After confirming the configuration is correct, click Start.
After the operation is completed, you can observe the performance of the task on the current page, such as RPS (Records Per Second), delay, task time statistics, etc.
Task Management
On the Task List page, you can also start, stop, monitor, edit, copy, reset, and delete tasks.
For more information, See Management Tasks.
FAQ
Q: Why does Agent's machine require access to Google Cloud Services?
A: The Agent obtains data from the source, processes and transmits it to the target, so it needs to access Google Cloud's BigQuery service to ensure that data can be written to BigQuery.
Q: How does the temporary table work?
A: In order to improve the performance of data write and reduce data latency, TapData uses the Stream API and Merge API in combination based on BigQuery data characteristics. The process is as follows:
During the full data synchronization stage, use the Stream API for data import.
During the incremental data synchronization stage, incremental events are initially written to a temporary table in BigQuery. These events are stored in the temporary table until a periodic merge process is triggered. At the specified intervals, the data from the temporary table is merged into the target table, ensuring that the target table stays up to date with the latest incremental changes.
tipThe first merge occurs 1 hour after the completion of full synchronization data to ensure updates written by the Stream API are not missed.
Q: What are the fields in the temporary table?
A: The figure illustrates the structure and data of a data item within the temporary table. It includes the merge_data_before and merge_data_after fields, which store the data before and after the record change, respectively. The data type for these fields is Record.

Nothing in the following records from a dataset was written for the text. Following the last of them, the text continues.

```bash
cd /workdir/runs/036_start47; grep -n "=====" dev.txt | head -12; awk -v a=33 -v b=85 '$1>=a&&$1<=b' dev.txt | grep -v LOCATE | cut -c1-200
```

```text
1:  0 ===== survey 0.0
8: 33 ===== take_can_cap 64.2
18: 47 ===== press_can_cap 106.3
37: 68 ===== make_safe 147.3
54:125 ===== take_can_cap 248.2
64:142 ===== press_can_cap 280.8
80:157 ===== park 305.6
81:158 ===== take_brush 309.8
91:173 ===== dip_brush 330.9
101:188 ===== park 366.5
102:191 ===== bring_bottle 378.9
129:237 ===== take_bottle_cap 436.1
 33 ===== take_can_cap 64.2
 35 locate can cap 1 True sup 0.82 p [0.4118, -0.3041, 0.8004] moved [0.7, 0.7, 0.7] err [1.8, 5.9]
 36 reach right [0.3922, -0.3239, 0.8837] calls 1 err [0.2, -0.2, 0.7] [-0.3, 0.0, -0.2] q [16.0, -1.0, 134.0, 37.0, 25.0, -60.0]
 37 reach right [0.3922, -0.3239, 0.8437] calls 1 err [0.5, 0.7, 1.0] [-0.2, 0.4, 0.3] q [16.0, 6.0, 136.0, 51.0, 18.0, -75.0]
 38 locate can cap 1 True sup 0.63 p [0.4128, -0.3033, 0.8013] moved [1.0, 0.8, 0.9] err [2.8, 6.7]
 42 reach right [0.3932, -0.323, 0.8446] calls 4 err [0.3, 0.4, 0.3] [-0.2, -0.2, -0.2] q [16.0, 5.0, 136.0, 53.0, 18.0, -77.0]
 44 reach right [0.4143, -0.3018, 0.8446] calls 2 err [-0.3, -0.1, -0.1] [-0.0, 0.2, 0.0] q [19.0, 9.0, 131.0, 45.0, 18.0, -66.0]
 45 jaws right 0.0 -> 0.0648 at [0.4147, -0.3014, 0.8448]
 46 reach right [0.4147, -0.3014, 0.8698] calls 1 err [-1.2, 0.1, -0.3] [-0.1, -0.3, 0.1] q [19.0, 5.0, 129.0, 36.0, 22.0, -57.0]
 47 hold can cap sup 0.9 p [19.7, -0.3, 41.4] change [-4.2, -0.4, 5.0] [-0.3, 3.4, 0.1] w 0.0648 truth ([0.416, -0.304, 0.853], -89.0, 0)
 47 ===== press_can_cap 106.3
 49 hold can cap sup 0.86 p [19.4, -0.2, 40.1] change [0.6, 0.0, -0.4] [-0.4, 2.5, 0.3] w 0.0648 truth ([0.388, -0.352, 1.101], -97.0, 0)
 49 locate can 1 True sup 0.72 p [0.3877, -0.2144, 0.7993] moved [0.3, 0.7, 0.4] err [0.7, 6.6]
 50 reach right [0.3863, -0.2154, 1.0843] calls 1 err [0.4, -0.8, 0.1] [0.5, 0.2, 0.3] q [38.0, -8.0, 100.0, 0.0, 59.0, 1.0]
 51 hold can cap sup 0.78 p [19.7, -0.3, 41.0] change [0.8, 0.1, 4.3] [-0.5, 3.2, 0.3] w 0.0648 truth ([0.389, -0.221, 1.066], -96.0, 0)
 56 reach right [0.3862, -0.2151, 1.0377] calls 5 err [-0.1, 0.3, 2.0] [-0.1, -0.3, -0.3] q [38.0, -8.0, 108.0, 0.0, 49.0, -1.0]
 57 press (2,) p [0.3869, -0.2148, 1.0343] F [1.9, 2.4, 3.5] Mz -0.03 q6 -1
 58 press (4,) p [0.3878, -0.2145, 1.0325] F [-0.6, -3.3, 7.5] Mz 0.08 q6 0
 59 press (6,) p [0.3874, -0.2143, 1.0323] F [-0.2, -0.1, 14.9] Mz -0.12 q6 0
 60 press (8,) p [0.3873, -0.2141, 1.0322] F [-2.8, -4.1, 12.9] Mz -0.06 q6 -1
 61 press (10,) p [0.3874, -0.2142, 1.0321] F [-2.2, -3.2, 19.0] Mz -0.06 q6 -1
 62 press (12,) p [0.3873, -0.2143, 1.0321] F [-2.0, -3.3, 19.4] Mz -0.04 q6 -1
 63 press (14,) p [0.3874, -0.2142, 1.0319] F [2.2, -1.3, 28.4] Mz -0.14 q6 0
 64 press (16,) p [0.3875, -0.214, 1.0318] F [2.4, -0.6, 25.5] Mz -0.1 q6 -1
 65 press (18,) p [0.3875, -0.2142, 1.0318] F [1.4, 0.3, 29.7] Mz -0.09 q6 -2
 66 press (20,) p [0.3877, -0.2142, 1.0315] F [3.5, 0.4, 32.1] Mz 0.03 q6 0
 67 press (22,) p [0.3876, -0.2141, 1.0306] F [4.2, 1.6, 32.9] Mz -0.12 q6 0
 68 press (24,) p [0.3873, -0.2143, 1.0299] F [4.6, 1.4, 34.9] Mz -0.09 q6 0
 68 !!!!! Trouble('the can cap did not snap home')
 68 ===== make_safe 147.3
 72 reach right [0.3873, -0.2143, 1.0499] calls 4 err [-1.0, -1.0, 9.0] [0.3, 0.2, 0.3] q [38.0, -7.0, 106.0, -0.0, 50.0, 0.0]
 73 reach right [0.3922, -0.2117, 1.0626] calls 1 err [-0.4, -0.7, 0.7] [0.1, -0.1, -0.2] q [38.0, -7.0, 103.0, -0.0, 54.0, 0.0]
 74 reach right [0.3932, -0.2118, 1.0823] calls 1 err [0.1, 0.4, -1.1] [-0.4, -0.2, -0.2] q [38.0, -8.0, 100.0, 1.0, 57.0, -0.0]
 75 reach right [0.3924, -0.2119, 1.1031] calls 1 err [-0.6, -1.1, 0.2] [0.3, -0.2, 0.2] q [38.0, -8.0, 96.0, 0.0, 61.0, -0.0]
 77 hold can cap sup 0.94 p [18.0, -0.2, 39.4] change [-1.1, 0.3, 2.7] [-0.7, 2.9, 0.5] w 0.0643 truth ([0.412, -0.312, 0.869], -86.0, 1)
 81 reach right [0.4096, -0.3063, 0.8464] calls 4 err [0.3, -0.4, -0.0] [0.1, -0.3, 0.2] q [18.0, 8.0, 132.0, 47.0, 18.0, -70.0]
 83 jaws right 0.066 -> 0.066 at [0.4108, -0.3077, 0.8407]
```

In the case of the current record, identified by the merge_type as D (indicating a deletion), the merge_data_after field is empty, signifying that the data has been deleted.
Q: Why is the data queried in BigQuery not up to date?
A: You can view the incremental delay in the management interface of the task. Please note that apart from the network delay, the temporary table might not be immediately merged into the target BigQuery table. In such cases, it is recommended to wait for the automatic merge to take place before querying the target table.